Alone with Kissinger, Nixon acknowledged on tape, "South Vietnam probably is never gonna survive anyway." Since Nixon couldn't enable South Vietnam to defend and govern itself, he faked it. Halfway through his first term, he secretly decided to complete American troop withdrawals around election time. His stalling postponed the South's collapse until it was too late for voters to hold him accountable.

Then as now, most Americans considered the war a mistake and wanted Congress to force the president to bring the troops home sooner. Like Bush, Nixon killed withdrawal legislation by claiming it would lead to defeat. Nixon didn't mention that his private political timetable would do the same, but with even more American casualties.

Nixon claimed great political courage for prolonging an unpopular war, but based his actions on political calculation. Then as now, for the president and his party, continuing the war posed less risk politically than ending it. We can't know Bush's private thinking, but his public statements and actions recall Nixon's all too well.

Bush's troop "surge" in Iraq shares the strengths and weaknesses of Nixon's offensive against North Vietnamese infiltrators on the Ho Chi Minh Trail through Cambodia. Each president managed to postpone an ally's collapse, not to prevent it. Each declared his defensive offensive a success and announced a partial troop withdrawal. Each put off final withdrawal.

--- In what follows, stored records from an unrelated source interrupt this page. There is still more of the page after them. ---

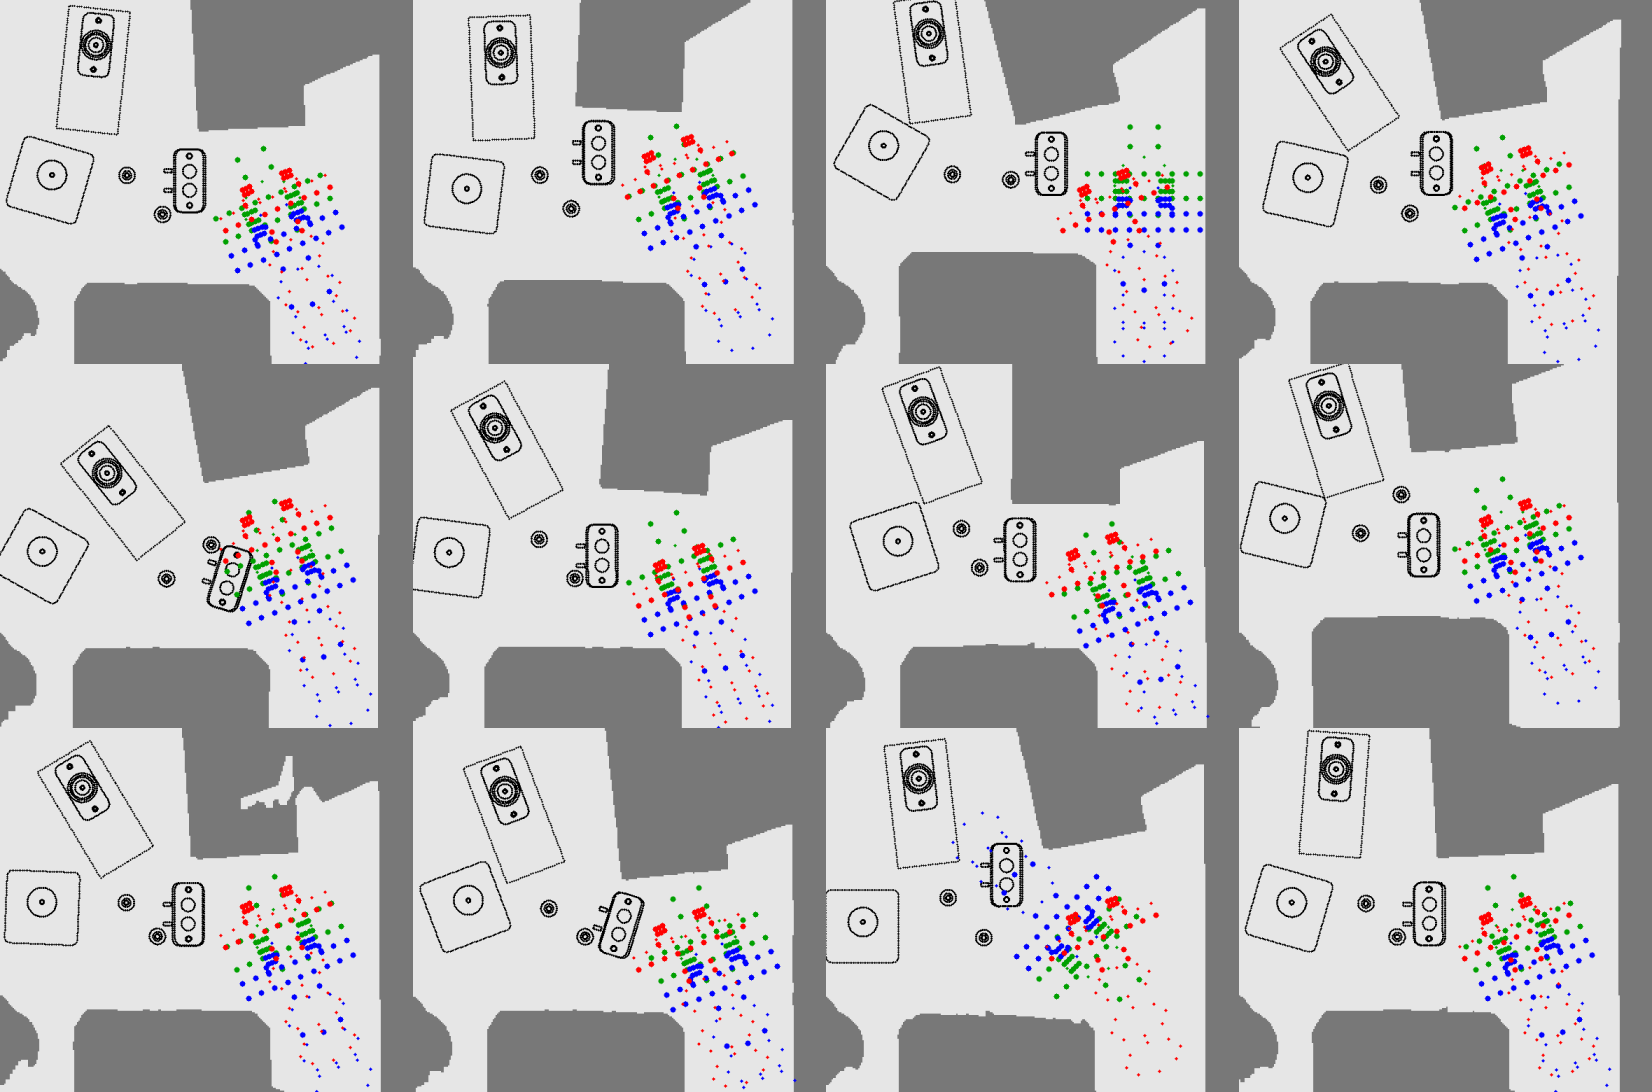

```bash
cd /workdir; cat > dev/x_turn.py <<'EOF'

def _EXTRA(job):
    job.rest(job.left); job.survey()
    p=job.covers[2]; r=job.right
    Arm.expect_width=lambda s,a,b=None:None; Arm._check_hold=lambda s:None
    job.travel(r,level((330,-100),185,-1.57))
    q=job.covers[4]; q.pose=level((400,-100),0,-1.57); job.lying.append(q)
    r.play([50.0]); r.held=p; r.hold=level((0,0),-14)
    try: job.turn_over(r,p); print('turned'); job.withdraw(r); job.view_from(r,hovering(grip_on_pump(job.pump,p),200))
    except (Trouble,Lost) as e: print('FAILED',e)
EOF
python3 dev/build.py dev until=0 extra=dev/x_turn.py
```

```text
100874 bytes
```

If Bush follows the Nixon game plan completely, next year he will launch a big bombing campaign followed by a "peace" settlement that interrupts the war without really ending it. Nixon used the diplomatic opening to China to engineer his "decent interval." During Kissinger's secret 1971 trip to Beijing, he told the Chinese that if the Communists overthrew the South Vietnamese government after Nixon withdrew American troops, the United States would not intervene. The North Vietnamese were more likely to make "peace" if they could pursue their military aims after a year or two. So are Iraq's armed factions and neighbors in 2008.

On Oct. 26, 1972, Kissinger went before the television cameras to announce North Vietnam's agreement to Nixon's settlement terms — total American withdrawal, release of American prisoners, and a ceasefire while Vietnamese Communists and anti-Communists discussed elections in the South. It sounded good to most voters.

But South Vietnam had rejected Nixon's terms for the same reason North Vietnam accepted them. Both realized the settlement would lead to Communist military victory. Kissinger thought so too, as he told Nixon in a previously unreported Oct. 6, 1972, conversation: "I also think that [South Vietnamese President Nguyen Van] Thieu is right, that our terms will eventually destroy him."

This year, at Kissinger's suggestion, Bush read "A Savage War of Peace," Alistair Horne's history of France's long, bloody withdrawal from Algeria under President Charles de Gaulle. Kissinger followed the Algerian example in Vietnam, telling Nixon, "What did de Gaulle do in Algeria, who everyone thinks a great man? Basically, he made a settlement that turned the country over to his enemies."

We now know that one president prolonged a war to conceal his failure to achieve its ends. We must not let another do likewise. A president's historical reputation isn't worth a single casualty.